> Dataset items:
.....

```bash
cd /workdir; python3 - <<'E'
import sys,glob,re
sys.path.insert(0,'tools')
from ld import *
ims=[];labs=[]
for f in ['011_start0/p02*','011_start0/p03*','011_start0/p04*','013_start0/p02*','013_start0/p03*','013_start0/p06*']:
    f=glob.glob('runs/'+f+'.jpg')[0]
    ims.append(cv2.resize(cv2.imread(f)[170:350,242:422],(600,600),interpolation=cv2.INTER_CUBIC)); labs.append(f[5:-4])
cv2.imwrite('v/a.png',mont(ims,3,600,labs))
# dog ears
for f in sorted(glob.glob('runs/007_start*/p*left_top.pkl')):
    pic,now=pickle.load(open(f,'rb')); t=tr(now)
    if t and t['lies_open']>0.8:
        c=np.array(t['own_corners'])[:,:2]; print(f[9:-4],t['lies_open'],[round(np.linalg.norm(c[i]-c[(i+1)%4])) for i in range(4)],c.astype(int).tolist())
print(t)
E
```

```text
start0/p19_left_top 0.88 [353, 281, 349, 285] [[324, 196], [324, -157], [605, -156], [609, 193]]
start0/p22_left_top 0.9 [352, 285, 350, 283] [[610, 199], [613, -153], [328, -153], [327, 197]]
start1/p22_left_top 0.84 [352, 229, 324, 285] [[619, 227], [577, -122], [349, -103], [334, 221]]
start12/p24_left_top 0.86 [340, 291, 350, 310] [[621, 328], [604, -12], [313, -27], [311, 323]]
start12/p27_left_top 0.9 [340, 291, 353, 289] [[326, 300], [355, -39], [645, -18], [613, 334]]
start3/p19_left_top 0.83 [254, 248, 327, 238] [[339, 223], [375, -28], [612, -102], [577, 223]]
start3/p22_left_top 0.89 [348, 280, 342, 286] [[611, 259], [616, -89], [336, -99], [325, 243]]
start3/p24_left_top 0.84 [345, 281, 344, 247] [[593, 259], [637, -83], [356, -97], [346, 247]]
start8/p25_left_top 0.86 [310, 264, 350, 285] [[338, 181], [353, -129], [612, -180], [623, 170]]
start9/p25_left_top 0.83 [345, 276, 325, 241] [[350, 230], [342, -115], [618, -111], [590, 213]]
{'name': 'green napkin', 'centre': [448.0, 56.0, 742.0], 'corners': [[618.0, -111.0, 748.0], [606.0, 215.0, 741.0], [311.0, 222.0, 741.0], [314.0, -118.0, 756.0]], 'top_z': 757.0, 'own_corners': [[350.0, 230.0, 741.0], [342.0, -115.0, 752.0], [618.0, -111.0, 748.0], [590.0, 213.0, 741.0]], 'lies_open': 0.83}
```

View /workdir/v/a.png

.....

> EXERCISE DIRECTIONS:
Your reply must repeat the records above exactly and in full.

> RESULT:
```bash
cd /workdir; python3 - <<'E'
import sys,glob,re
sys.path.insert(0,'tools')
from ld import *
ims=[];labs=[]
for f in ['011_start0/p02*','011_start0/p03*','011_start0/p04*','013_start0/p02*','013_start0/p03*','013_start0/p06*']:
    f=glob.glob('runs/'+f+'.jpg')[0]
    ims.append(cv2.resize(cv2.imread(f)[170:350,242:422],(600,600),interpolation=cv2.INTER_CUBIC)); labs.append(f[5:-4])
cv2.imwrite('v/a.png',mont(ims,3,600,labs))
# dog ears
for f in sorted(glob.glob('runs/007_start*/p*left_top.pkl')):
    pic,now=pickle.load(open(f,'rb')); t=tr(now)
    if t and t['lies_open']>0.8:
        c=np.array(t['own_corners'])[:,:2]; print(f[9:-4],t['lies_open'],[round(np.linalg.norm(c[i]-c[(i+1)%4])) for i in range(4)],c.astype(int).tolist())
print(t)
E
```

```text
start0/p19_left_top 0.88 [353, 281, 349, 285] [[324, 196], [324, -157], [605, -156], [609, 193]]
start0/p22_left_top 0.9 [352, 285, 350, 283] [[610, 199], [613, -153], [328, -153], [327, 197]]
start1/p22_left_top 0.84 [352, 229, 324, 285] [[619, 227], [577, -122], [349, -103], [334, 221]]
start12/p24_left_top 0.86 [340, 291, 350, 310] [[621, 328], [604, -12], [313, -27], [311, 323]]
start12/p27_left_top 0.9 [340, 291, 353, 289] [[326, 300], [355, -39], [645, -18], [613, 334]]
start3/p19_left_top 0.83 [254, 248, 327, 238] [[339, 223], [375, -28], [612, -102], [577, 223]]
start3/p22_left_top 0.89 [348, 280, 342, 286] [[611, 259], [616, -89], [336, -99], [325, 243]]
start3/p24_left_top 0.84 [345, 281, 344, 247] [[593, 259], [637, -83], [356, -97], [346, 247]]
start8/p25_left_top 0.86 [310, 264, 350, 285] [[338, 181], [353, -129], [612, -180], [623, 170]]
start9/p25_left_top 0.83 [345, 276, 325, 241] [[350, 230], [342, -115], [618, -111], [590, 213]]
{'name': 'green napkin', 'centre': [448.0, 56.0, 742.0], 'corners': [[618.0, -111.0, 748.0], [606.0, 215.0, 741.0], [311.0, 222.0, 741.0], [314.0, -118.0, 756.0]], 'top_z': 757.0, 'own_corners': [[350.0, 230.0, 741.0], [342.0, -115.0, 752.0], [618.0, -111.0, 748.0], [590.0, 213.0, 741.0]], 'lies_open': 0.83}
```

View /workdir/v/a.png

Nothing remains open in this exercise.